OPINION:
Last week, we were treated to one of the biggest con jobs in this political season. Vice President Joseph R. Biden took the NAACP back to Jackson, Miss., and lynchings and even said that the same Supreme Court that approved Obamacare would become racist under Mitt Romney. Whoa, that’s breathtaking overreach and dishonesty, even for Mr. Biden. But it does open some interesting questions.
The most important question is whether Mr. Obama has been a good president for minorities and the poor. The answer, as many in the NAACP meeting knew very well, is a resounding no.
Mr. Obama’s economic policies essentially have declared war on the poorest class in America. Unemployment and poverty rates have skyrocketed, in lockstep, among black Americans. The calculus is straightforward. Growing poverty is linked to lack of jobs. The stimulus bill, the green jobs programs and the promised jobs from Obamacare all have failed. It is not about George W. Bush, the Tea Party or the Republican Congress: Those programs were put in place when the Democrats controlled both sides of Capitol Hill and the White House. The president got exactly what he wanted, and he owns this economy. His economic policies have failed miserably.

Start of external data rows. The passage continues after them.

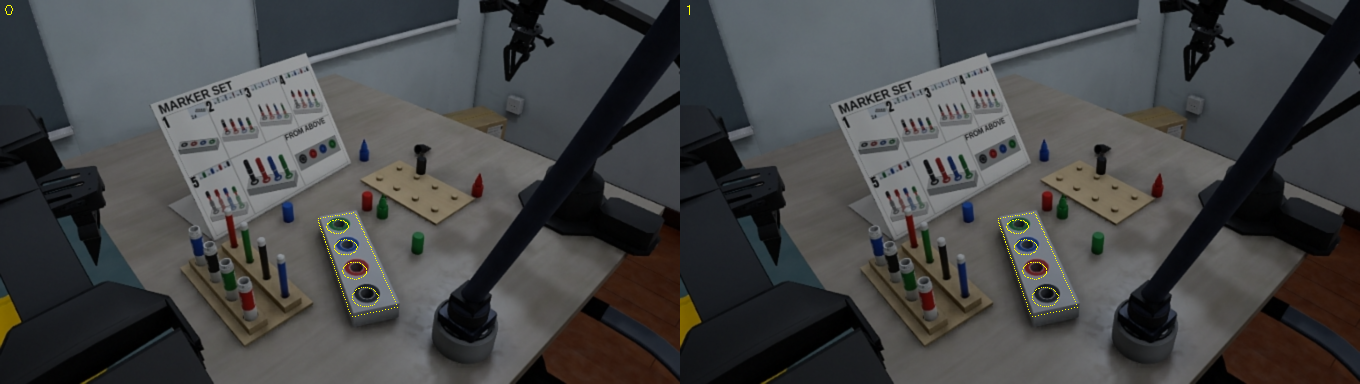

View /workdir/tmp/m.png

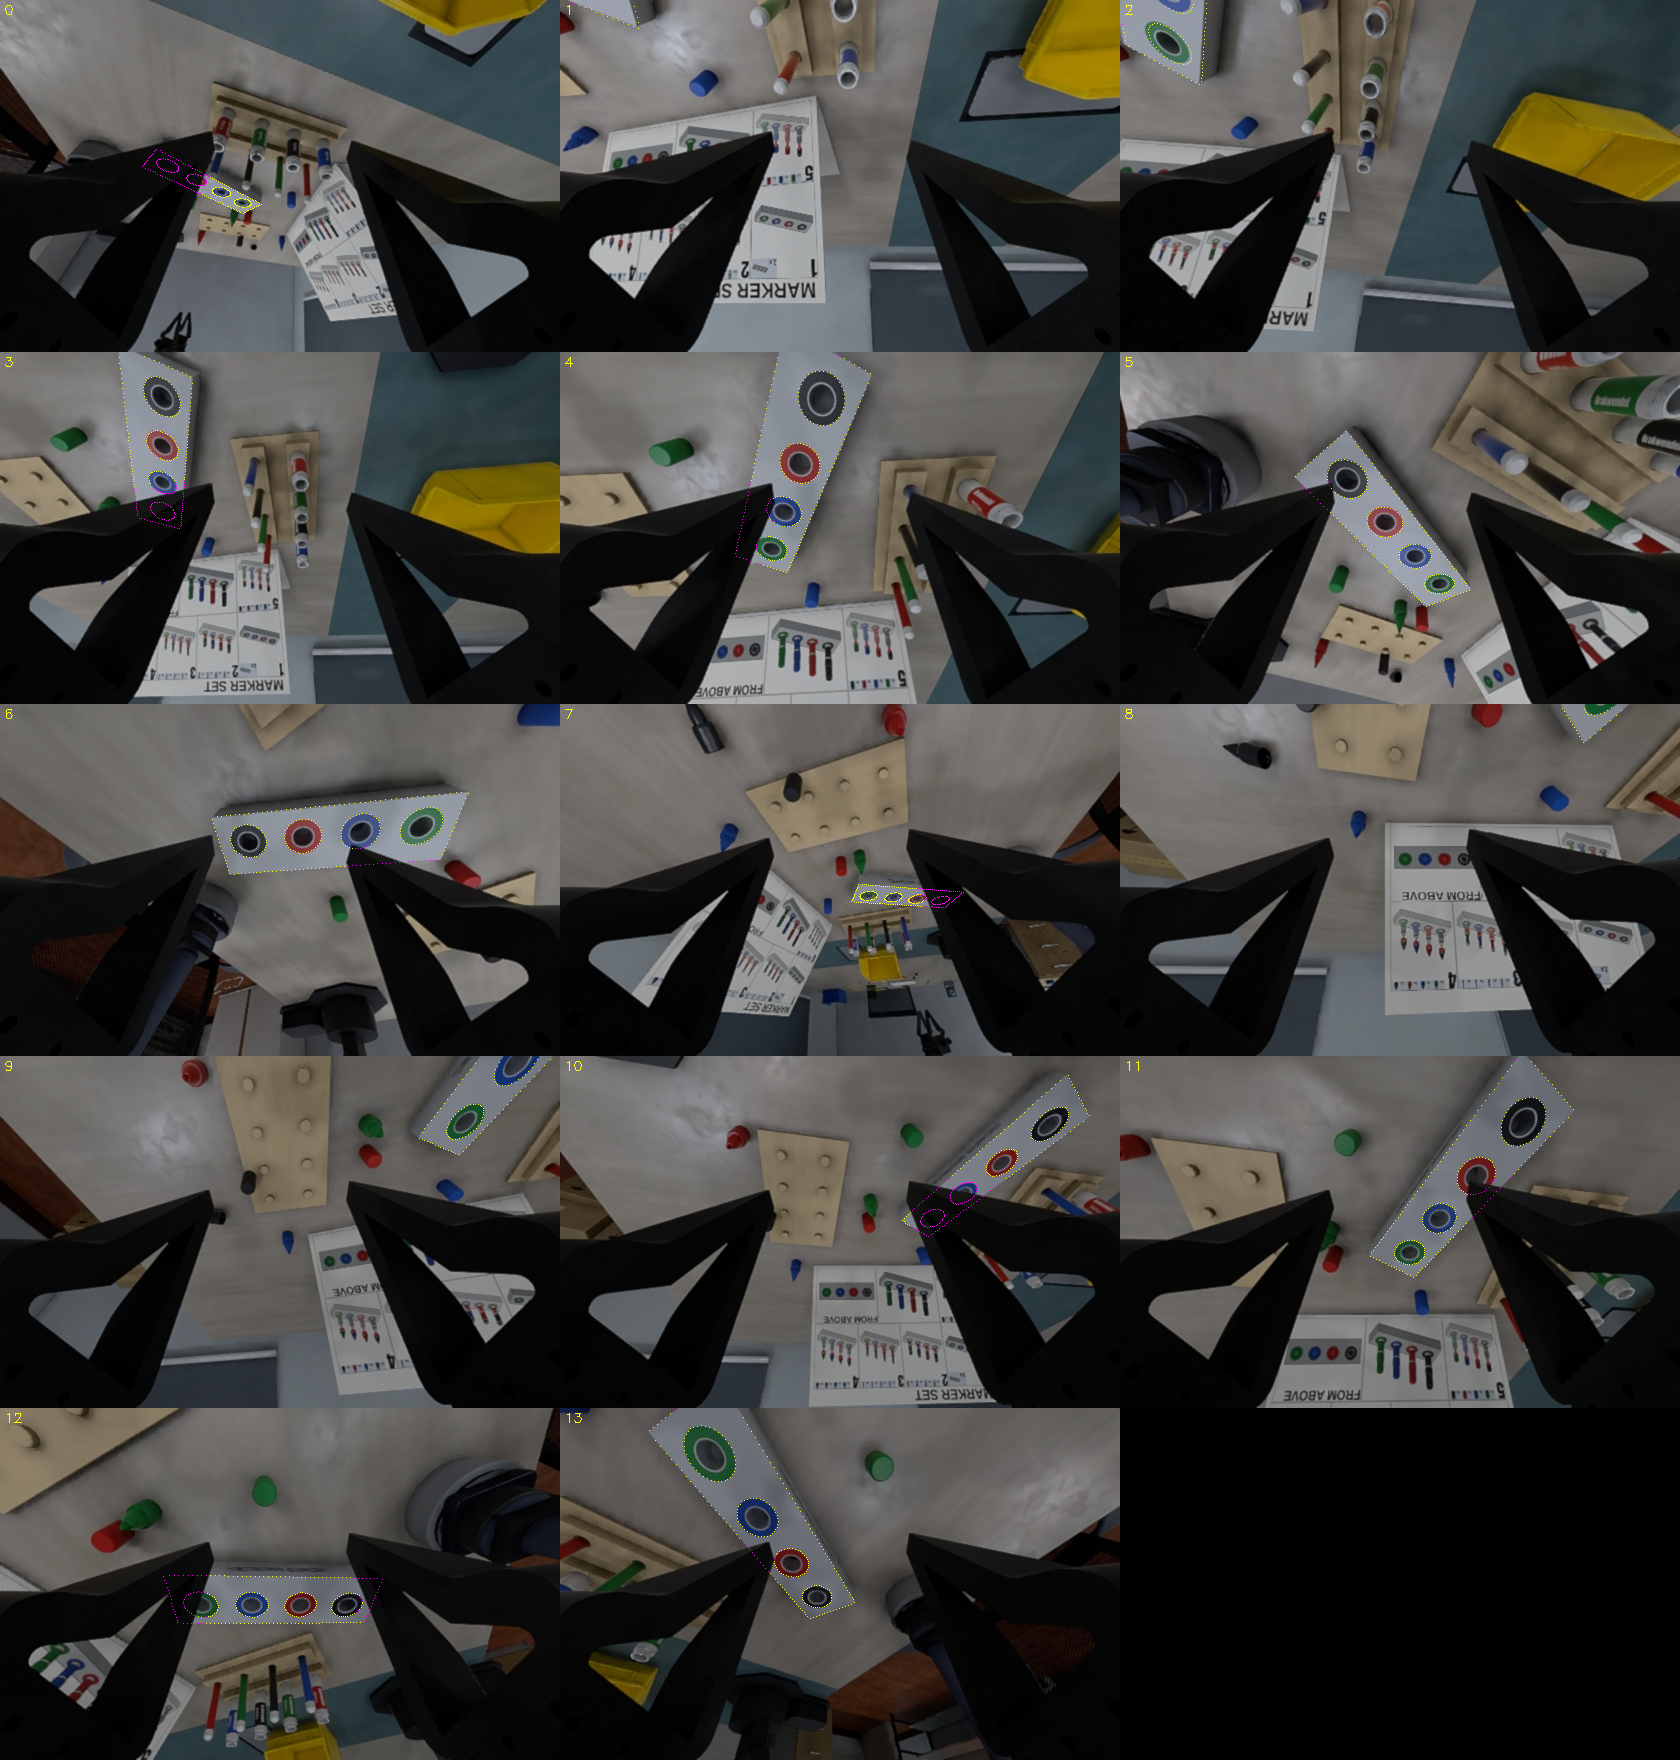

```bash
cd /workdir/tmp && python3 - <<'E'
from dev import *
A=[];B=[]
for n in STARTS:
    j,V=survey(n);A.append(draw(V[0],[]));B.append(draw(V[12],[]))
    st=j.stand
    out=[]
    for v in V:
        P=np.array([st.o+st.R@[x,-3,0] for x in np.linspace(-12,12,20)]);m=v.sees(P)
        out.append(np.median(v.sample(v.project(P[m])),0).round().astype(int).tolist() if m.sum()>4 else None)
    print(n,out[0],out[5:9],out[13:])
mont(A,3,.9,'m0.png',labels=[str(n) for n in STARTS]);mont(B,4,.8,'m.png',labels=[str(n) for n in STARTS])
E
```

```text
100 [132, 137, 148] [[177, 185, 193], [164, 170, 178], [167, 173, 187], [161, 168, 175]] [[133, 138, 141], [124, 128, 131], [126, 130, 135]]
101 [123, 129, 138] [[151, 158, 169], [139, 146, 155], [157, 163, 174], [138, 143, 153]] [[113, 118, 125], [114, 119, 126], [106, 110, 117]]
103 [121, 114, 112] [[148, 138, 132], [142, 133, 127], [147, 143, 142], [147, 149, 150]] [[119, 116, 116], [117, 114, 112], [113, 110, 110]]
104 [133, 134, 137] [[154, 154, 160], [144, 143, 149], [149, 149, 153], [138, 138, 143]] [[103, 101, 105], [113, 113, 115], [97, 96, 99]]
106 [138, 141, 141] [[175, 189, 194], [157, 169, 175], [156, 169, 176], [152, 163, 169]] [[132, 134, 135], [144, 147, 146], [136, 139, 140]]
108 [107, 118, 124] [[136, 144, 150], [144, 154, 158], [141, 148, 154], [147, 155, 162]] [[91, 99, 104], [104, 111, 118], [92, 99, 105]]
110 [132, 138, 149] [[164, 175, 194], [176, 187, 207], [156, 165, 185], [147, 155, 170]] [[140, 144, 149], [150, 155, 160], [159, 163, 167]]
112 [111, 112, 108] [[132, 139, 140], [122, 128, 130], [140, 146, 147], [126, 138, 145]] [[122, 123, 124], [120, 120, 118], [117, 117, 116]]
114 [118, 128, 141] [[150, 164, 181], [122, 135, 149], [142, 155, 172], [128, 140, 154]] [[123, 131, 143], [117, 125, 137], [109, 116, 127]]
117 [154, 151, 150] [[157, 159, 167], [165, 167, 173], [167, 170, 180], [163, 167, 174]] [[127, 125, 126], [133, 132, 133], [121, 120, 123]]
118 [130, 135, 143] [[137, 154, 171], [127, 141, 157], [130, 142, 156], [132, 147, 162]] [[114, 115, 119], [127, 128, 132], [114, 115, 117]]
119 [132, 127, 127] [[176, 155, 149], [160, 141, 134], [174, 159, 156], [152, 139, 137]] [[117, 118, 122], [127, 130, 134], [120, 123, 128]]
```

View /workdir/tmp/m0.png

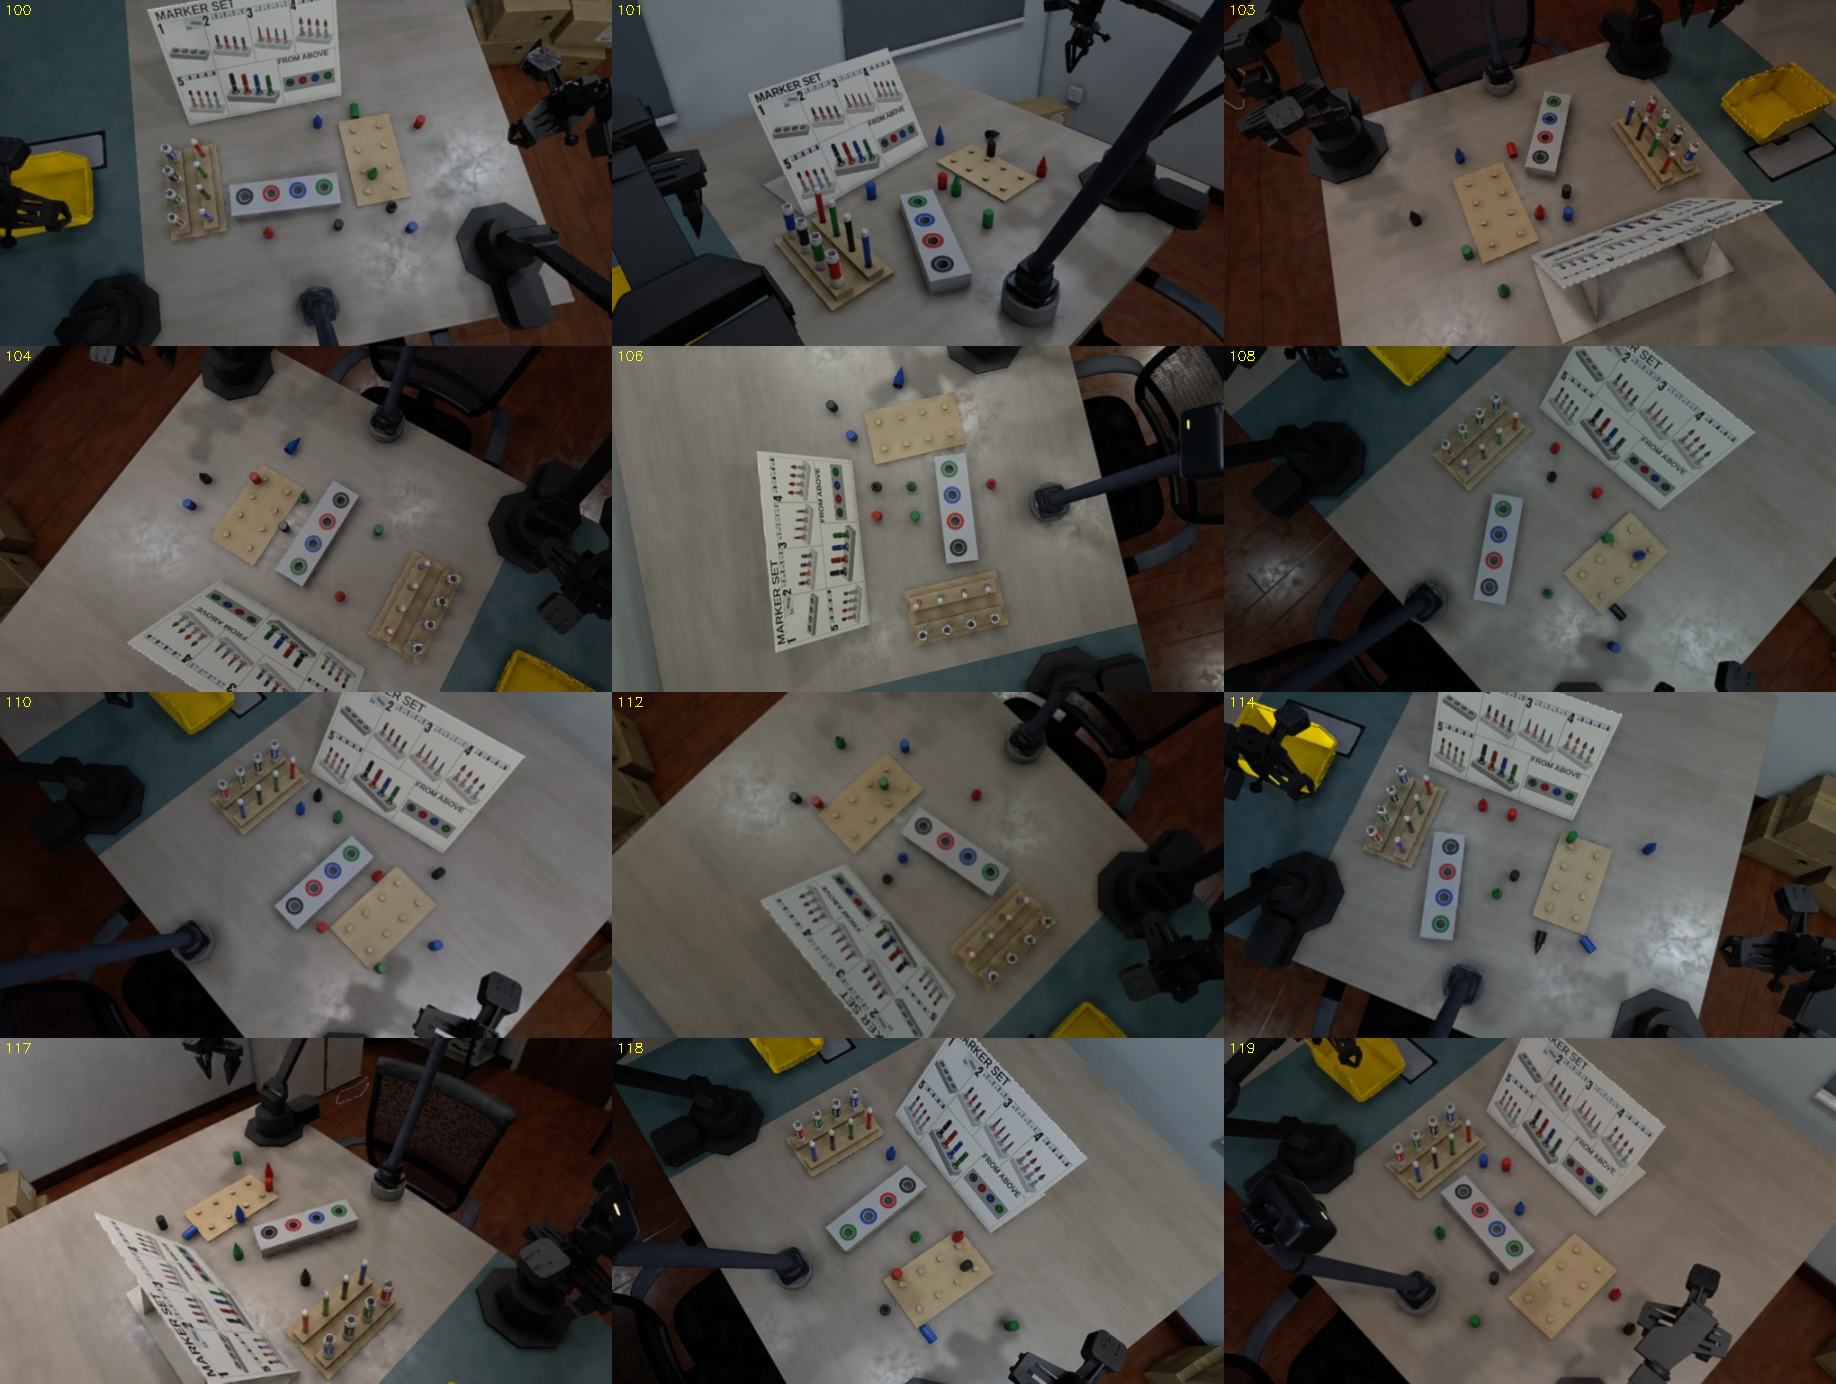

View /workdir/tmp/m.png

Some liberal economists, such as Paul Krugman, have argued that still more stimulus spending is needed to solve the problem, and the NAACP applauds this idea. But if you have spent nearly $1 trillion on “shovel ready” public-works programs and the unemployment rate has gone up and is staying up, your program has not and will not work and the poor will only suffer more — much more — from four more years under Mr. Obama.
Moreover, if you also have spent another trillion dollars on “alternative,” “renewable,” “clean,” “green” energy and you have not dented energy economics enough to make any of these competitive with traditional energy sources, then you have failed to address future energy problems, and you have created no jobs.
As many small-business owners and most economists have determined, Obamacare is killing hundreds of thousands of jobs. Mr. Romney made this case to the NAACP, and its members did not listen. Perhaps they should have.
Wasting public money on poorly planned infrastructure projects and energy and health care schemes diverts needed capital, discourages private investment and growth, and creates the need for more taxes, the smell of which alone kills any private investment in real job creation.
But, of course, the president’s “jobs program” is not really about creating jobs — it is only about helping the president keep his job.
All of this is the equation for growing inequality. It sustains high unemployment, which multiplies poverty. The number on welfare and unemployment has skyrocketed under Mr. Obama. It discourages youths, especially minorities, who cannot find real jobs.
The illusion that taxing the rich will solve the problem is nonsense. Targeting the rich for higher taxes would raise perhaps $50 billion more in tax revenue (not denting the $15 trillion debt under Mr. Obama) and make sure no small-business owner invests in new job-creating companies. The Obama proposal to raise taxes on dividends and capital gains further assures no new job-creating investment.
Need I point out that Mr. Obama is spending most of his time soliciting campaign money from Wall Street and the “1 percent,” not minorities? It is Wall Street that got the goodies during his first term (big profits, large bonuses) not the poor and minorities. Not one Wall Street banker went to jail or even was prosecuted under Mr. Obama. Does anyone really think the second term will be any different? Mr. Obama has never had time for the NAACP, but he has attended many Wall Street fundraisers. Mr. Obama knows he has the black American vote in his pocket.
It is time for the NAACP to wake up and get serious. This is not the 1960s. Cheering for Mr. Biden’s race-baiting nonsense is buying the cynical strategy Democrats have used to con blacks for years. Automatic dismissal of Mr. Romney and Republicans is shortsighted for any minorities who really hope to see an improved economy lead to jobs and renewal of their neighborhoods, opportunities for them and their children, and a real strengthening of the America they live in and fight for.
This was a wasted NAACP convention, demeaned by the Biden speech. It did not lead to the advancement of black Americans. In fact, quite the opposite, if you’d care to look at the statistics. On the other hand, the opportunity the NAACP, and the broader black American community, has today is historical. They fought hard for their vote; they should make it count. There needs to be an honest debate on who actually will give minorities and the poor the best America for them in the future.
Minorities should overwhelmingly support the candidate they honestly believe can deliver what Mr. Biden calls the most important three-letter word in America: “jobs.”
Grady Means is a businessman, former assistant to Vice President Nelson Rockefeller and former economist at the U.S. Department of Health, Education and Welfare.